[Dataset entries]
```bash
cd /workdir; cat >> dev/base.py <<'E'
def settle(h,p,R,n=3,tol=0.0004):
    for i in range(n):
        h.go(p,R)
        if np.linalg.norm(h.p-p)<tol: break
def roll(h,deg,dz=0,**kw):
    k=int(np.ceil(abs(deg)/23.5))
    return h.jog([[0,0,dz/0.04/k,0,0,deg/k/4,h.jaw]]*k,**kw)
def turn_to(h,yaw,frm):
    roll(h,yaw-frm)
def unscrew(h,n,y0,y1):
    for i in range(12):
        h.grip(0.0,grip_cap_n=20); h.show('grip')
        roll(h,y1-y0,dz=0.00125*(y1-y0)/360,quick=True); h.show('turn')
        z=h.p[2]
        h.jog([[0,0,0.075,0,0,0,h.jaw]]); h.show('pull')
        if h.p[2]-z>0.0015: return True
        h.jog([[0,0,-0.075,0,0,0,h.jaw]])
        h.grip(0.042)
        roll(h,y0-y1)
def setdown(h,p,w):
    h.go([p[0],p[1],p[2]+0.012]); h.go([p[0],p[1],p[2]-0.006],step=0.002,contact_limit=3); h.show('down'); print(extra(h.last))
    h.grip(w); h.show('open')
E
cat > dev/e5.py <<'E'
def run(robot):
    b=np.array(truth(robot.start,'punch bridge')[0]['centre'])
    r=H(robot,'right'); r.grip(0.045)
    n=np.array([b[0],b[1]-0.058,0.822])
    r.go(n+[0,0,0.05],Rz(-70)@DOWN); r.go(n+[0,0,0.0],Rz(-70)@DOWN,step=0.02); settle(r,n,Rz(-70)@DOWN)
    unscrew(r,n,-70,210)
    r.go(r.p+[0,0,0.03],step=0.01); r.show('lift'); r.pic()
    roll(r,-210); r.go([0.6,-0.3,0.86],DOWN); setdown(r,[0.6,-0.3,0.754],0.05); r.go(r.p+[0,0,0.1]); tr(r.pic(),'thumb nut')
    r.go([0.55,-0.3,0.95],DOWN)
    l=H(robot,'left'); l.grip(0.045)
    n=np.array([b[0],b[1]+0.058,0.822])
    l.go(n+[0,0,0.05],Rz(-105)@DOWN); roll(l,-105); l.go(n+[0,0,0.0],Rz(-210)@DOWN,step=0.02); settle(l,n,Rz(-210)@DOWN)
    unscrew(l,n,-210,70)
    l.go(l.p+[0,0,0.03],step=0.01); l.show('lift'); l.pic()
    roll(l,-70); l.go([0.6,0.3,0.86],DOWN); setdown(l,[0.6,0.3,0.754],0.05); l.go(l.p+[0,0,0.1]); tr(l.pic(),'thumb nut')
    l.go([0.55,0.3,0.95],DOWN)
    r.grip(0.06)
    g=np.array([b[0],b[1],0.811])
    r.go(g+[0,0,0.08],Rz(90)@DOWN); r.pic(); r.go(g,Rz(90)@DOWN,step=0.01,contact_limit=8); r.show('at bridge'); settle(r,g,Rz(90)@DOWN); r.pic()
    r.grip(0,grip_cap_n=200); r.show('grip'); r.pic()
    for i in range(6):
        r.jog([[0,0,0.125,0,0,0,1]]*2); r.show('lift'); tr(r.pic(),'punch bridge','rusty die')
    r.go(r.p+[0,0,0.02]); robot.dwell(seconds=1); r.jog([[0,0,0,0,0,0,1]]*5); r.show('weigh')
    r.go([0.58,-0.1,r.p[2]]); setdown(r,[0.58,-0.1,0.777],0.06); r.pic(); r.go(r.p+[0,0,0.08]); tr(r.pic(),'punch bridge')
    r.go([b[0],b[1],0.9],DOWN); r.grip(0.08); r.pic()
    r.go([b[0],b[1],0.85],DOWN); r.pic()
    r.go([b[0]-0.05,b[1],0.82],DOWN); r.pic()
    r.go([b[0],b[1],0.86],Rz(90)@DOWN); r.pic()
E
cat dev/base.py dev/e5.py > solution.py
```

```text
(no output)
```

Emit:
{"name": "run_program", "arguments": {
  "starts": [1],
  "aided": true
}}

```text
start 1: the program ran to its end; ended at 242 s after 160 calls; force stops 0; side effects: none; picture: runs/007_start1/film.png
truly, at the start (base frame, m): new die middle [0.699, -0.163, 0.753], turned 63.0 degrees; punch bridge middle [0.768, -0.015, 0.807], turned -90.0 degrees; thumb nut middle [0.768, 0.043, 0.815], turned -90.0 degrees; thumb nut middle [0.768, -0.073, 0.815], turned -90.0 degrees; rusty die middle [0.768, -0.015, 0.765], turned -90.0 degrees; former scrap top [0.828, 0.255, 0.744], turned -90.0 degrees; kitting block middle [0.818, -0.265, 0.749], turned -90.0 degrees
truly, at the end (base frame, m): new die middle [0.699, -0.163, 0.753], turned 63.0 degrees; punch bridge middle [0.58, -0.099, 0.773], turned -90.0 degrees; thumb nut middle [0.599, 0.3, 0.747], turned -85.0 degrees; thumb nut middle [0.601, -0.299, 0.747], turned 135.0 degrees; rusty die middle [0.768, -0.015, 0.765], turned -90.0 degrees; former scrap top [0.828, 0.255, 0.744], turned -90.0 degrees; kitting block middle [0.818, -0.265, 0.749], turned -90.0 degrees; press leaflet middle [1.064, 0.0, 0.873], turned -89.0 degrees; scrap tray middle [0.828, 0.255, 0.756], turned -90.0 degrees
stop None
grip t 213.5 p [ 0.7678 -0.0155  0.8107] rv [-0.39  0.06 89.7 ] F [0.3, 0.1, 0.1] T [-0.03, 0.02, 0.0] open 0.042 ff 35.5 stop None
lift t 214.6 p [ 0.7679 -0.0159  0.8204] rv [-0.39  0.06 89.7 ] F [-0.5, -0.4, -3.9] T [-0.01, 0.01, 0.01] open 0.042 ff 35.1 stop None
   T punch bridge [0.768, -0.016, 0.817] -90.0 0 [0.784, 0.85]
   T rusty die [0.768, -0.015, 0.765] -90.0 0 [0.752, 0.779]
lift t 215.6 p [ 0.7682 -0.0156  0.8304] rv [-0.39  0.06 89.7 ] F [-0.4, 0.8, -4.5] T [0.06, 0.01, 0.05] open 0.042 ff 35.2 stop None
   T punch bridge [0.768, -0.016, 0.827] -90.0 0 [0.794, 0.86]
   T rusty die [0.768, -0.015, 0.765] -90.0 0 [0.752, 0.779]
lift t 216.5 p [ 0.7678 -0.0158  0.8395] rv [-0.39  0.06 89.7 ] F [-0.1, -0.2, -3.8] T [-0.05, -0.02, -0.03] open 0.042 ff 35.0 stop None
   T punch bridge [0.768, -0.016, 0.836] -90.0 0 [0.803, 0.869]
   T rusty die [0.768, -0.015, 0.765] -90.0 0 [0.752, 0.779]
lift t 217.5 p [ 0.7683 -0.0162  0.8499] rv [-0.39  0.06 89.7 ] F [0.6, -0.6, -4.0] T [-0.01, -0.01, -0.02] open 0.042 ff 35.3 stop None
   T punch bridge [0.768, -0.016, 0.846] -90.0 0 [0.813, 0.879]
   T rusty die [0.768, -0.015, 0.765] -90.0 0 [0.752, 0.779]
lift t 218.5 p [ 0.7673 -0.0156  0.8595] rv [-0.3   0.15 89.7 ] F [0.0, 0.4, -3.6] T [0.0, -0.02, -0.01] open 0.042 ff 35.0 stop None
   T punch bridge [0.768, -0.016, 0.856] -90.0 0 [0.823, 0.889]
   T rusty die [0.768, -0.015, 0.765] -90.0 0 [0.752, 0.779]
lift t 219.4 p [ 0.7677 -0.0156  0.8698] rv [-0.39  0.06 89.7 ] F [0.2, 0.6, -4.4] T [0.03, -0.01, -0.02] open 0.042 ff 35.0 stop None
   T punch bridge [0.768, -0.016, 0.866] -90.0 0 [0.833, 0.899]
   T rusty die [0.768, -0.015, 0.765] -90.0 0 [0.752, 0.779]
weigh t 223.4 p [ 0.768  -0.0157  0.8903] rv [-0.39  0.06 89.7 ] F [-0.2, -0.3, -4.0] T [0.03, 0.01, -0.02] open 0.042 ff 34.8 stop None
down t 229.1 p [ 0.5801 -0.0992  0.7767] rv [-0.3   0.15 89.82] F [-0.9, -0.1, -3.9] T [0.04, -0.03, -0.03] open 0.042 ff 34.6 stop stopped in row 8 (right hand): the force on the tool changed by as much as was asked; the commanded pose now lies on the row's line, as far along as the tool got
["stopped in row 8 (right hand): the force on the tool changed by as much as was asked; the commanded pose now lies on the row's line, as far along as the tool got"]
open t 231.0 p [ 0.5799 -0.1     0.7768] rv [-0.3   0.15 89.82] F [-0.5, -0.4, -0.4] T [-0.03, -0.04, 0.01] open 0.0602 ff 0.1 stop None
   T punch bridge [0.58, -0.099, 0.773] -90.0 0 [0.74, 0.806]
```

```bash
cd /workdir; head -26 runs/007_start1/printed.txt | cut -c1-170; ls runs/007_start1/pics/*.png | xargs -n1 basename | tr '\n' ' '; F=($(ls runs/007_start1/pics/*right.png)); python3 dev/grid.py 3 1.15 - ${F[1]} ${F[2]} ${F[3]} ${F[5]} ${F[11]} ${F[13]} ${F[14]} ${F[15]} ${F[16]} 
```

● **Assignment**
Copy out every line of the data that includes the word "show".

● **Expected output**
        h.grip(0.0,grip_cap_n=20); h.show('grip')
        roll(h,y1-y0,dz=0.00125*(y1-y0)/360,quick=True); h.show('turn')
        h.jog([[0,0,0.075,0,0,0,h.jaw]]); h.show('pull')
    h.go([p[0],p[1],p[2]+0.012]); h.go([p[0],p[1],p[2]-0.006],step=0.002,contact_limit=3); h.show('down'); print(extra(h.last))
    h.grip(w); h.show('open')
    r.go(r.p+[0,0,0.03],step=0.01); r.show('lift'); r.pic()
    l.go(l.p+[0,0,0.03],step=0.01); l.show('lift'); l.pic()
    r.go(g+[0,0,0.08],Rz(90)@DOWN); r.pic(); r.go(g,Rz(90)@DOWN,step=0.01,contact_limit=8); r.show('at bridge'); settle(r,g,Rz(90)@DOWN); r.pic()
    r.grip(0,grip_cap_n=200); r.show('grip'); r.pic()
        r.jog([[0,0,0.125,0,0,0,1]]*2); r.show('lift'); tr(r.pic(),'punch bridge','rusty die')
    r.go(r.p+[0,0,0.02]); robot.dwell(seconds=1); r.jog([[0,0,0,0,0,0,1]]*5); r.show('weigh')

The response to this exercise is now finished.